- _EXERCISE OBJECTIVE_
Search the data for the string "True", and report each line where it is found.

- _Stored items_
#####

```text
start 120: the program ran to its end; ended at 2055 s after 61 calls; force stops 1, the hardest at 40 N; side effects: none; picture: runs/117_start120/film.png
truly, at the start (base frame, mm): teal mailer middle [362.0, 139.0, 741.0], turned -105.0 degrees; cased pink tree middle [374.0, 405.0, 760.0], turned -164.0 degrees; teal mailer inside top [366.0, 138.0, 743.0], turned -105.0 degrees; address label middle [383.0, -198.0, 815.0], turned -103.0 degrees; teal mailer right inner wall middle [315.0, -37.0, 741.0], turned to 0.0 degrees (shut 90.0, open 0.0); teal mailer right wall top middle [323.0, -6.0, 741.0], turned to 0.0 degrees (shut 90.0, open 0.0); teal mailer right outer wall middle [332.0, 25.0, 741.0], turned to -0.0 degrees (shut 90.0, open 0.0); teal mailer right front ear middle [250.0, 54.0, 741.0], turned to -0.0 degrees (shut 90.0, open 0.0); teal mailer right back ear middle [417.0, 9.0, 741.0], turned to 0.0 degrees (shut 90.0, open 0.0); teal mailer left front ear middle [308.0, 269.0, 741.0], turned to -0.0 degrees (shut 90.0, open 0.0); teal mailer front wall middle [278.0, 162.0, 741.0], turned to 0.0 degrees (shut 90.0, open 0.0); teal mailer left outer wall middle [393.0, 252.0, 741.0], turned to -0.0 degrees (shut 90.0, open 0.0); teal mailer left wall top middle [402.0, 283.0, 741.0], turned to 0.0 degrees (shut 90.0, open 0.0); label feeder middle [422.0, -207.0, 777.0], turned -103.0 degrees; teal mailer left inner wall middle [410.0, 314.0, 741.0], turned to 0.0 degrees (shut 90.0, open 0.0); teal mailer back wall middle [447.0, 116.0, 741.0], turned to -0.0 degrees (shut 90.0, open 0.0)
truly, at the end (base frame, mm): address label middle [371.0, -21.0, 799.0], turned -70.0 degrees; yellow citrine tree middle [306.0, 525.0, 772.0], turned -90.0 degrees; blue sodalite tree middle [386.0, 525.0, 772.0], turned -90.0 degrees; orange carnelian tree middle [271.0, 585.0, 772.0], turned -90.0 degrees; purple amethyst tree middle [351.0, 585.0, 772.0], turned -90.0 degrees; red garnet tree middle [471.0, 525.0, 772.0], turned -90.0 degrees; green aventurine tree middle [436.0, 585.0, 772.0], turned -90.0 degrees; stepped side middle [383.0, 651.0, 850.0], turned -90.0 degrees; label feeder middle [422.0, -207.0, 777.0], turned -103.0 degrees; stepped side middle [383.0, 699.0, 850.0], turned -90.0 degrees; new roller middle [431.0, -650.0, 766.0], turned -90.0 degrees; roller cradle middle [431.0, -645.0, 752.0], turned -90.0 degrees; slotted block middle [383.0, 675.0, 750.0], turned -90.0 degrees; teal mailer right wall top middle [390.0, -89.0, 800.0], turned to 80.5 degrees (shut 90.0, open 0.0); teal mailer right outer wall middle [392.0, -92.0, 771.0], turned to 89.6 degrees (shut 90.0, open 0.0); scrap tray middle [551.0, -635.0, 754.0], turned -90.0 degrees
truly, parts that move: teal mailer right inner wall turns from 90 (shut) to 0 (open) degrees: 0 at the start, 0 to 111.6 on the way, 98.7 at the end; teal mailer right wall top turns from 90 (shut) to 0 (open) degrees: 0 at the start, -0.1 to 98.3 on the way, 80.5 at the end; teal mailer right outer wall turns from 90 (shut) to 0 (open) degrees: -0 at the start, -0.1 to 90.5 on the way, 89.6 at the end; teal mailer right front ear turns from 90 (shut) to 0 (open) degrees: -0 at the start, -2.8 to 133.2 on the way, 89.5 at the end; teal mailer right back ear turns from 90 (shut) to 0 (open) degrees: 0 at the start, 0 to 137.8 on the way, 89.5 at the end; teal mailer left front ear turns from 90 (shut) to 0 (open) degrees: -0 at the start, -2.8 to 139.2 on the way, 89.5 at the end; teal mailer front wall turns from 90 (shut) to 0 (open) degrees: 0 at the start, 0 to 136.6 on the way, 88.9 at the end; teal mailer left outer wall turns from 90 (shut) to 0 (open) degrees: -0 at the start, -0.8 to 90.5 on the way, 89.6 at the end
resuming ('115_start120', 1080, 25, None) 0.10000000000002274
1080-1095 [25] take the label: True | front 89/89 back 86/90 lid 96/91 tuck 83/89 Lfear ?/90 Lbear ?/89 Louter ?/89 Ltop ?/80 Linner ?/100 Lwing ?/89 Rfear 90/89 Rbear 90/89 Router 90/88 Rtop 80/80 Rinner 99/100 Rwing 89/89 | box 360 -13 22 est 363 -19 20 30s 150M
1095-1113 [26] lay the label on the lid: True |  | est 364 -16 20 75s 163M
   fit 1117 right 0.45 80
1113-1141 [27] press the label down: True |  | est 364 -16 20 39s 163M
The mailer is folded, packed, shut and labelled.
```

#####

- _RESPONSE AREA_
1080-1095 [25] take the label: True | front 89/89 back 86/90 lid 96/91 tuck 83/89 Lfear ?/90 Lbear ?/89 Louter ?/89 Ltop ?/80 Linner ?/100 Lwing ?/89 Rfear 90/89 Rbear 90/89 Router 90/88 Rtop 80/80 Rinner 99/100 Rwing 89/89 | box 360 -13 22 est 363 -19 20 30s 150M
1095-1113 [26] lay the label on the lid: True |  | est 364 -16 20 75s 163M
1113-1141 [27] press the label down: True |  | est 364 -16 20 39s 163M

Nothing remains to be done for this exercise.